O banqueiro, chegado aqui, fez uma pausa um pouco longa. Não acendeu o charuto, que estava outra vez apagado. De repente teve um leve sorriso, e, com o ar de quem chega ao ponto importante, fitou-me com mais insistência e prosseguiu, clarificando mais a voz e acentuando mais as palavras.
* * *
— Nesta altura — disse ele —, apareceu uma coisa nova. «Nesta altura» é modo de dizer. Quero dizer que, depois de alguns meses desta propaganda, comecei a reparar numa nova complicação, e esta é que era a mais séria de todas, esta é que era séria a valer…
«Você recorda-se, não é verdade? daquilo em que eu, por um raciocínio rigoroso, assentei que devia ser o processo de acção dos anarquistas… Um processo, ou processos quaisquer, pelo qual se contribuísse para destruir as ficções sociais sem, ao mesmo tempo, estorvar a criação da liberdade futura, sem, portanto, estorvar em coisa nenhuma a pouca liberdade dos actuais oprimidos pelas ficções sociais; um processo que, sendo possível, criasse já alguma coisa da liberdade futura…

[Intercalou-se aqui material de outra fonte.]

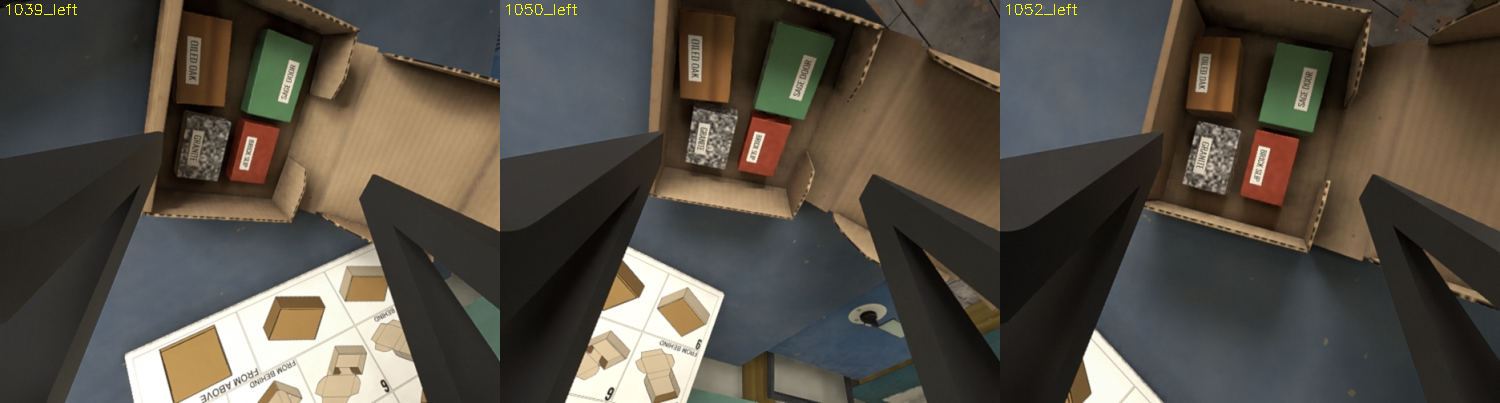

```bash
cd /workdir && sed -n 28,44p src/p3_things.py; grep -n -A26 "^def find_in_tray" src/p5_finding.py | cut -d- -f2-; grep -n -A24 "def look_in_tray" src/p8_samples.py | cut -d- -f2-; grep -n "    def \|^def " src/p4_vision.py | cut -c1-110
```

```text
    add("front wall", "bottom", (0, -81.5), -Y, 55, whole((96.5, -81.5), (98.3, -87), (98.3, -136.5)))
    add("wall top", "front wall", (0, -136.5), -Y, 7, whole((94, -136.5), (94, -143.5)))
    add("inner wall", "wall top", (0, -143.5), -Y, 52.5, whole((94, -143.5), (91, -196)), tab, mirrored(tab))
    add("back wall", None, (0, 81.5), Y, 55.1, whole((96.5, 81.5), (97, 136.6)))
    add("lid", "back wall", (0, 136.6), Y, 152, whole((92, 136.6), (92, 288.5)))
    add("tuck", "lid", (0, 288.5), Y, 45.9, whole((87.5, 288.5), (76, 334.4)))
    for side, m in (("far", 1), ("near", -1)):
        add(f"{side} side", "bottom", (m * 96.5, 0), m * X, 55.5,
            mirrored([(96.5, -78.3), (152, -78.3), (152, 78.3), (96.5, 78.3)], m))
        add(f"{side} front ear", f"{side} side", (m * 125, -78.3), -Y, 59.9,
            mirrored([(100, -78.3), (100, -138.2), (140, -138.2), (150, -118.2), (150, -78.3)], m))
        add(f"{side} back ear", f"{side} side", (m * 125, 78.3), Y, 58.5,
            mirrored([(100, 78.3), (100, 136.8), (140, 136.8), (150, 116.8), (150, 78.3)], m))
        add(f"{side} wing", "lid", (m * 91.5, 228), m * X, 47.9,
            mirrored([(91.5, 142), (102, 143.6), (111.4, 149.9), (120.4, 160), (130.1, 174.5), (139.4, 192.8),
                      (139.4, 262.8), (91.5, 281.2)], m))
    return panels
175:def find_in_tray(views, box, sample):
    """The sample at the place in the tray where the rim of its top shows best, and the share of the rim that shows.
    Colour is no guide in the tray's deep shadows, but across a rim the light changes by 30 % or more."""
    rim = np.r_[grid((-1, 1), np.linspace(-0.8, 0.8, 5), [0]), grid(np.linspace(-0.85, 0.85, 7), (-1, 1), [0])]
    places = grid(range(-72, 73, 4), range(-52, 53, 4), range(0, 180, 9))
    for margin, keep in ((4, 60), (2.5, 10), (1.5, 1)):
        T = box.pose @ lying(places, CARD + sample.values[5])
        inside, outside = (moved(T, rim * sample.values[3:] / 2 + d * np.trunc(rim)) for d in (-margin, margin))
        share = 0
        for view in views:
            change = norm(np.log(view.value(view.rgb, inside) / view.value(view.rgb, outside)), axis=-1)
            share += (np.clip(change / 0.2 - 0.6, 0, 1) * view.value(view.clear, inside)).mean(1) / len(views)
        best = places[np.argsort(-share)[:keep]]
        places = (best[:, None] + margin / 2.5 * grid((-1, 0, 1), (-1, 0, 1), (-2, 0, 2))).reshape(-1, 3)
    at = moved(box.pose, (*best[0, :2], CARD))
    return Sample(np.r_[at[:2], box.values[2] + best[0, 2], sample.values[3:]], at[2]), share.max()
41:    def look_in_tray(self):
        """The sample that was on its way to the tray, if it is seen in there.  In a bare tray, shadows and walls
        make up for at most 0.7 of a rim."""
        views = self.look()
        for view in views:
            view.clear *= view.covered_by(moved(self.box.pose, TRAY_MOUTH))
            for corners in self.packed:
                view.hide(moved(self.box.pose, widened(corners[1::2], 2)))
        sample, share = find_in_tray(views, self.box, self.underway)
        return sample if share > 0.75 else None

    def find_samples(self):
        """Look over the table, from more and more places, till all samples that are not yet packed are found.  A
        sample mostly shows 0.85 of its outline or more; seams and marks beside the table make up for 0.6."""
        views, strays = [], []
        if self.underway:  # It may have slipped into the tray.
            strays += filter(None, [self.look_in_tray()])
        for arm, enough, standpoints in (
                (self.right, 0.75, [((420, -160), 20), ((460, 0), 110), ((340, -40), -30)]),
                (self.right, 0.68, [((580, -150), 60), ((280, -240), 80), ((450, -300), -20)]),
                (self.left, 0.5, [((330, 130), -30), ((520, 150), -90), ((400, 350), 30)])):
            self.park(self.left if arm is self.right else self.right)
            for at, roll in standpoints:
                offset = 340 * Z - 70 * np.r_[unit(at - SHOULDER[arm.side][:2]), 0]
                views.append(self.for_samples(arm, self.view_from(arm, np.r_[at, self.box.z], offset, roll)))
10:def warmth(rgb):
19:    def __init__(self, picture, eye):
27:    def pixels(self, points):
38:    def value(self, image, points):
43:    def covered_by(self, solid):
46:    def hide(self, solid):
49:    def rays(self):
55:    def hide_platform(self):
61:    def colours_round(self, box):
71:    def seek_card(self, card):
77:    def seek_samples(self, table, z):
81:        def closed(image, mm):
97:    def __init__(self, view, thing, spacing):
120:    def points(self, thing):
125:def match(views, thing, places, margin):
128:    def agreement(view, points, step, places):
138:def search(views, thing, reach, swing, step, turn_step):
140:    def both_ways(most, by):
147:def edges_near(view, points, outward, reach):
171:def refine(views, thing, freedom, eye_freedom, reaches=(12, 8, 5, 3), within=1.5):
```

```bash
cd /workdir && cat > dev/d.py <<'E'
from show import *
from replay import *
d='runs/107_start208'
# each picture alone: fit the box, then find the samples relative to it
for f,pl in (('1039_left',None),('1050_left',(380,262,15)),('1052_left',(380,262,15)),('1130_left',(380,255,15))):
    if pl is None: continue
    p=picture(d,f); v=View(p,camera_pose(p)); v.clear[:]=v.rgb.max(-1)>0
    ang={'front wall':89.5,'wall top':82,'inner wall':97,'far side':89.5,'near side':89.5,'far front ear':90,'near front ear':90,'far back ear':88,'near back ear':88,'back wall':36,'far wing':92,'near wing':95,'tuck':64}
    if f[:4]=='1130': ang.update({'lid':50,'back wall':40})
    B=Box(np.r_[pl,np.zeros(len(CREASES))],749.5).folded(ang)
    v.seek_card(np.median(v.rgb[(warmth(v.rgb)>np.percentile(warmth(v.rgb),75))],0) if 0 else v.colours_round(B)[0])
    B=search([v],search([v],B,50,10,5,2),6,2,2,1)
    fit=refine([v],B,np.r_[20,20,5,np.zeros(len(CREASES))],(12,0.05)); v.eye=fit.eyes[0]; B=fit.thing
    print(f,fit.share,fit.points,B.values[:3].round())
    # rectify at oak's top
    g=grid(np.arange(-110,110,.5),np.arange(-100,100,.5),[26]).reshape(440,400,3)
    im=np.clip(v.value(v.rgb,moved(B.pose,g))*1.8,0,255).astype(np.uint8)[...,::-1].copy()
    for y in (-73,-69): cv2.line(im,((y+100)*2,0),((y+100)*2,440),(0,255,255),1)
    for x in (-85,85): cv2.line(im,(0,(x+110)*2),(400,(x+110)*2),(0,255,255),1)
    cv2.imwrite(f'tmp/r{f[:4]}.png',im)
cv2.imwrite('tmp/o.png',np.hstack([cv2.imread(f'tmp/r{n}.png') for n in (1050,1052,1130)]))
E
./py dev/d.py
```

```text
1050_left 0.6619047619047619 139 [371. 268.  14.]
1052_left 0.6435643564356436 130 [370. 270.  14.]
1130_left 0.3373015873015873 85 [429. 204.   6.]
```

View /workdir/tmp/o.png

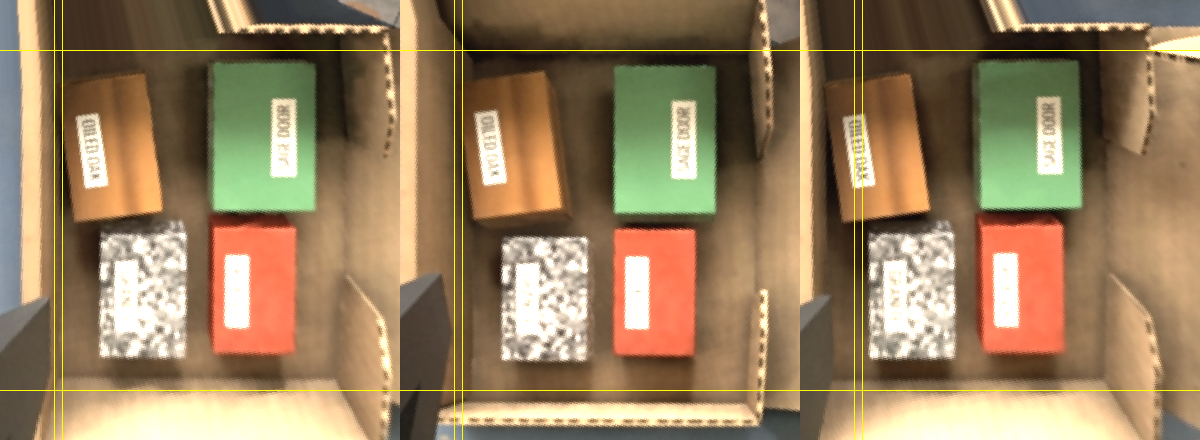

«Pois bem: uma vez assente este critério, nunca mais deixei de o ter presente… Ora, na altura da nossa propaganda em que lhe estou falando, descobri uma coisa. No grupo de propaganda — não éramos muitos; éramos uns quarenta, salvo erro — dava-se este caso: criava-se tirania.
— Criava-se tirania?… Criava-se tirania como?
— Da seguinte maneira… Uns mandavam em outros e levavam-nos para onde queriam; uns impunham-se a outros e obrigavam-nos a ser o que eles queriam; uns arrastavam outros por manhas e por artes para onde eles queriam. Não digo que fizessem isto em coisas graves; mesmo, não havia coisas graves ali em que o fizessem. Mas o facto é que isto acontecía sempre e todos os dias, e dava-se não só em assuntos relacionados com a propaganda, como fora deles, em assuntos vulgares da vida. Uns iam insensivelmente para chefes, outros insensivelmente para subordinados. Uns eram chefes por imposição; outros eram chefes por manha. No facto mais simples isto se via. Por exemplo: dois rapazes iam juntos por uma rúa fora; chegavam ao fim da rúa, e um tinha que ir para a direita e outro para esquerda; cada um tinha conveniência em ir para o seu lado. Mas o que ia para a esquerda dizia para o outro «Venha você comigo por aqui»; o outro respondia, e era verdade: «Homem, não posso; tenho que ir por ali» por esta ou aquela razão… Mas afinal, contra sua vontade e sua conveniência, lá ia com o outro para a esquerda… Isto era uma vez por persuasão, outra vez por simples insistência, uma terceira vez por um outro motivo qualquer assim… Isto é, nunca era por uma razão lógica; havia sempre nesta imposição e nesta subordinação qualquer coisa de espontâneo, de como que instintivo… E como neste caso simples, em todos os outros casos; desde os menos até aos mais importantes… Você vê bem o caso?